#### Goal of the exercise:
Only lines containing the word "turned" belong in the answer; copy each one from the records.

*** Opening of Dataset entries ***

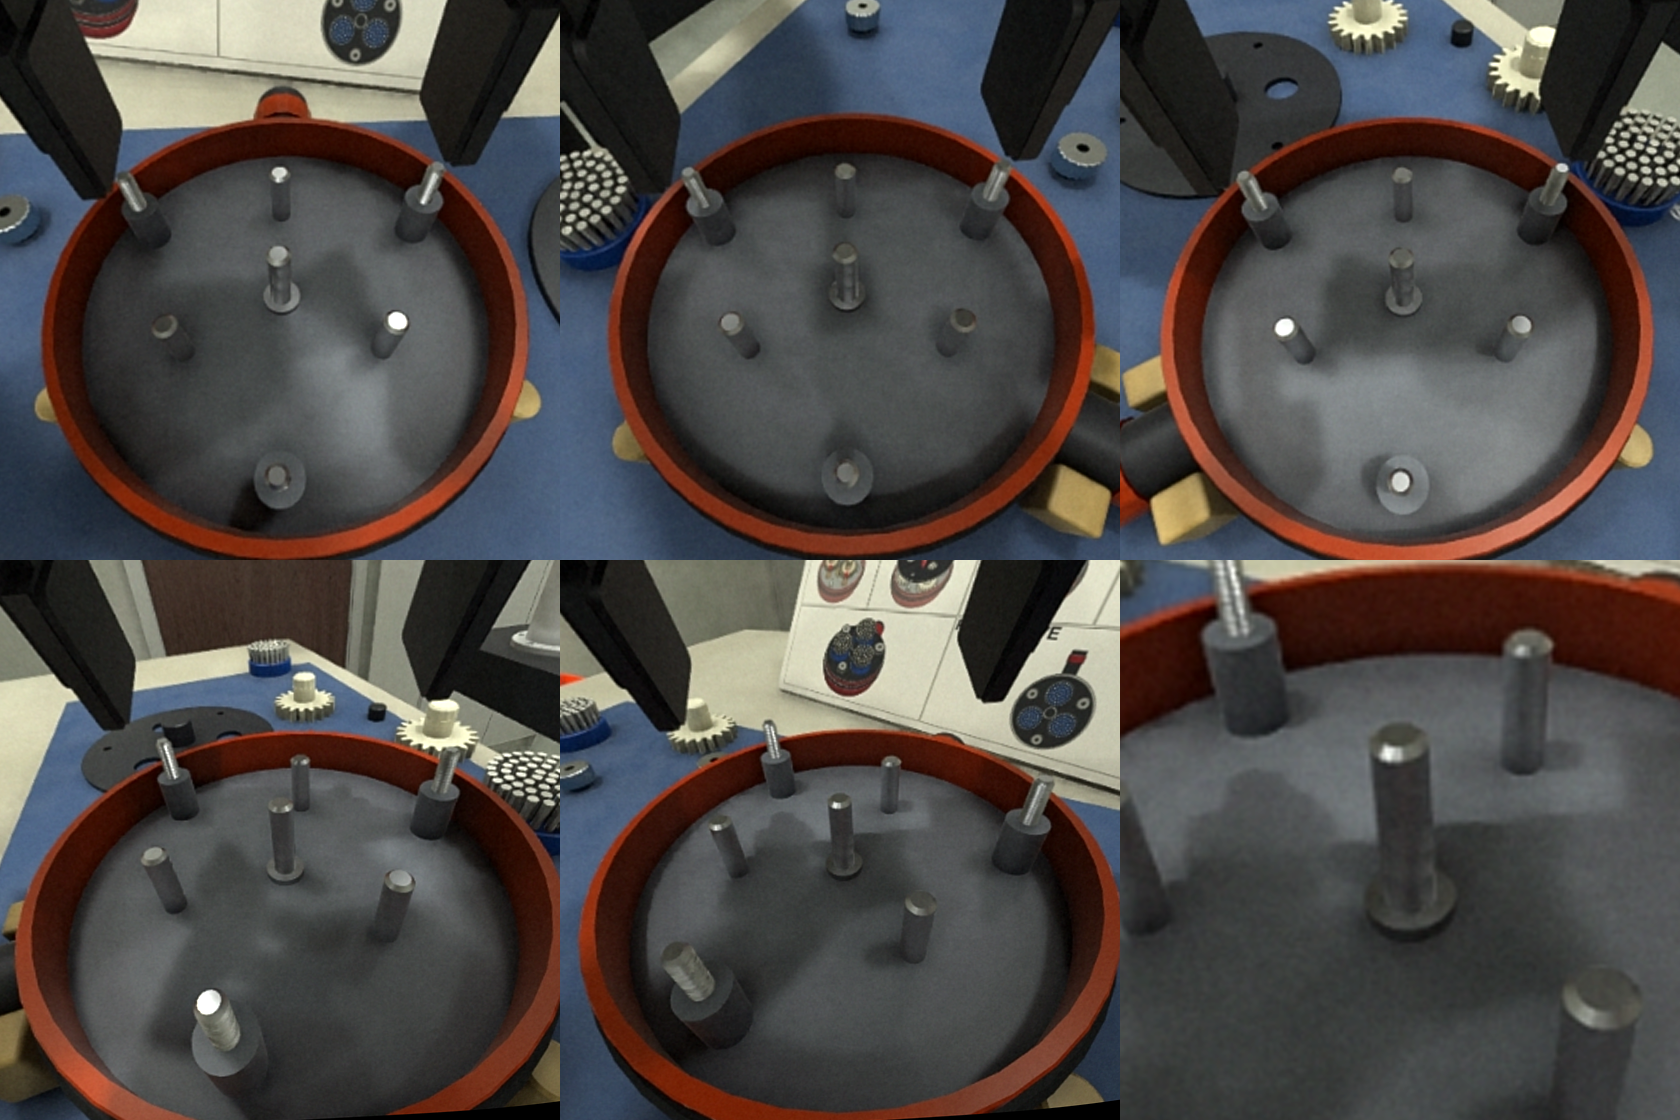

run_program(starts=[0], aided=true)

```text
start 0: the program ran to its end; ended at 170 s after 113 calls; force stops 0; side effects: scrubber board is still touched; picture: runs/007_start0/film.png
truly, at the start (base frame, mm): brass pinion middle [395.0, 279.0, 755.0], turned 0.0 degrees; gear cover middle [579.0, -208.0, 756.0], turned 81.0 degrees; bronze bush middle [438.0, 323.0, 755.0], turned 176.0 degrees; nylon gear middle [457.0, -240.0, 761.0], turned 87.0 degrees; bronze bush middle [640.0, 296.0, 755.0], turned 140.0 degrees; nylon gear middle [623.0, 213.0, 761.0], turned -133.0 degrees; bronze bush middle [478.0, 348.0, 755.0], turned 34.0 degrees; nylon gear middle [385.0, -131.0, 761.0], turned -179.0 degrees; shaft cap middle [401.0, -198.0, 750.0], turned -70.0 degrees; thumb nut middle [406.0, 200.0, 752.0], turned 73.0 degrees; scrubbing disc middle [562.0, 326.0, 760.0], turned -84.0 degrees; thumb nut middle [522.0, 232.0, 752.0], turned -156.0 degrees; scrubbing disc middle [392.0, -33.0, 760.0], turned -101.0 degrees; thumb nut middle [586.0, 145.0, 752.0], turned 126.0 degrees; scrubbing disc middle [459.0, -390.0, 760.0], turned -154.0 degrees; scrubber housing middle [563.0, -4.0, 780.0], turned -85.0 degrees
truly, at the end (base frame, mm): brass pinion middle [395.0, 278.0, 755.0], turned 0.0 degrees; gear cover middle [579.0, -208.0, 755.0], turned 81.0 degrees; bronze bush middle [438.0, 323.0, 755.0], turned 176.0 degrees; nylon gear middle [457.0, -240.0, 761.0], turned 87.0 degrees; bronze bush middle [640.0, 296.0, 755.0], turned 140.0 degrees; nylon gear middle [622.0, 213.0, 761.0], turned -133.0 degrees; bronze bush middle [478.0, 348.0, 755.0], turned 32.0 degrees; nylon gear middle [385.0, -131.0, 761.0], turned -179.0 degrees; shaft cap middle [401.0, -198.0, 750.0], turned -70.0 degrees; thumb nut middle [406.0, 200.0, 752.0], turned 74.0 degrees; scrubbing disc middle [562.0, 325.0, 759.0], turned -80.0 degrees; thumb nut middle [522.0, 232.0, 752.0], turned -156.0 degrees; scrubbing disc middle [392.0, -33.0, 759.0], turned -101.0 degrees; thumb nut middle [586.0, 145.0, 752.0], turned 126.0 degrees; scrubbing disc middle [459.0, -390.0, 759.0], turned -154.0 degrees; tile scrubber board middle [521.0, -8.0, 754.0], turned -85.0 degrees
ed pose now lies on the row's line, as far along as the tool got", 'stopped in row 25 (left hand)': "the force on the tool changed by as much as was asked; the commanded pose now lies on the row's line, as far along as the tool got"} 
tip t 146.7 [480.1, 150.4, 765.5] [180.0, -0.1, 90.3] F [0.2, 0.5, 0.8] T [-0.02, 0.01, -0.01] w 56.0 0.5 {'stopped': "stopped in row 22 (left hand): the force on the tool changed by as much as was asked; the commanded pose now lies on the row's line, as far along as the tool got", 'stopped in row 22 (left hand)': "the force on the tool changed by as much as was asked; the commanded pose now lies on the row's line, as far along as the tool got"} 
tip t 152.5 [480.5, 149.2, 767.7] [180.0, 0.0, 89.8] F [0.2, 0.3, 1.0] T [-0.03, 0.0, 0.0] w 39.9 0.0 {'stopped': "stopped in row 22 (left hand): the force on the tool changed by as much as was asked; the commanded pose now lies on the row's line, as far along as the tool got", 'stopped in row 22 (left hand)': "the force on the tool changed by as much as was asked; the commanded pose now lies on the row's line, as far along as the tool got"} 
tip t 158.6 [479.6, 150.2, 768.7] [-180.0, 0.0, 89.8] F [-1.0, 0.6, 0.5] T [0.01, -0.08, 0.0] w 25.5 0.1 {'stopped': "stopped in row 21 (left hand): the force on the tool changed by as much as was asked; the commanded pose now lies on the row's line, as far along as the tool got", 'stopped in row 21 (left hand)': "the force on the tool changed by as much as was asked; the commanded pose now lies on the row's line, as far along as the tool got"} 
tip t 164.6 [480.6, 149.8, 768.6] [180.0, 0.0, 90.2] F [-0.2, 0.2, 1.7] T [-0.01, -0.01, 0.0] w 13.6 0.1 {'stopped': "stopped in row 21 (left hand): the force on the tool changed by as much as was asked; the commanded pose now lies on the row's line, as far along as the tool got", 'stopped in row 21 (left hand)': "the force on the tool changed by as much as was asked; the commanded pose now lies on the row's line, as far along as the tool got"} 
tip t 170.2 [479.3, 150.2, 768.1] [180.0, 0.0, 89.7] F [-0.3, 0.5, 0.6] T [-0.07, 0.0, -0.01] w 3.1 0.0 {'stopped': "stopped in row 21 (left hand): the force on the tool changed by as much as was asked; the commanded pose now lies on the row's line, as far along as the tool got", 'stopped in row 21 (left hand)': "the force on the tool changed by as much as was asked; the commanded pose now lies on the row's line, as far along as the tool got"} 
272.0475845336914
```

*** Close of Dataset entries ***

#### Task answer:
truly, at the start (base frame, mm): brass pinion middle [395.0, 279.0, 755.0], turned 0.0 degrees; gear cover middle [579.0, -208.0, 756.0], turned 81.0 degrees; bronze bush middle [438.0, 323.0, 755.0], turned 176.0 degrees; nylon gear middle [457.0, -240.0, 761.0], turned 87.0 degrees; bronze bush middle [640.0, 296.0, 755.0], turned 140.0 degrees; nylon gear middle [623.0, 213.0, 761.0], turned -133.0 degrees; bronze bush middle [478.0, 348.0, 755.0], turned 34.0 degrees; nylon gear middle [385.0, -131.0, 761.0], turned -179.0 degrees; shaft cap middle [401.0, -198.0, 750.0], turned -70.0 degrees; thumb nut middle [406.0, 200.0, 752.0], turned 73.0 degrees; scrubbing disc middle [562.0, 326.0, 760.0], turned -84.0 degrees; thumb nut middle [522.0, 232.0, 752.0], turned -156.0 degrees; scrubbing disc middle [392.0, -33.0, 760.0], turned -101.0 degrees; thumb nut middle [586.0, 145.0, 752.0], turned 126.0 degrees; scrubbing disc middle [459.0, -390.0, 760.0], turned -154.0 degrees; scrubber housing middle [563.0, -4.0, 780.0], turned -85.0 degrees
truly, at the end (base frame, mm): brass pinion middle [395.0, 278.0, 755.0], turned 0.0 degrees; gear cover middle [579.0, -208.0, 755.0], turned 81.0 degrees; bronze bush middle [438.0, 323.0, 755.0], turned 176.0 degrees; nylon gear middle [457.0, -240.0, 761.0], turned 87.0 degrees; bronze bush middle [640.0, 296.0, 755.0], turned 140.0 degrees; nylon gear middle [622.0, 213.0, 761.0], turned -133.0 degrees; bronze bush middle [478.0, 348.0, 755.0], turned 32.0 degrees; nylon gear middle [385.0, -131.0, 761.0], turned -179.0 degrees; shaft cap middle [401.0, -198.0, 750.0], turned -70.0 degrees; thumb nut middle [406.0, 200.0, 752.0], turned 74.0 degrees; scrubbing disc middle [562.0, 325.0, 759.0], turned -80.0 degrees; thumb nut middle [522.0, 232.0, 752.0], turned -156.0 degrees; scrubbing disc middle [392.0, -33.0, 759.0], turned -101.0 degrees; thumb nut middle [586.0, 145.0, 752.0], turned 126.0 degrees; scrubbing disc middle [459.0, -390.0, 759.0], turned -154.0 degrees; tile scrubber board middle [521.0, -8.0, 754.0], turned -85.0 degrees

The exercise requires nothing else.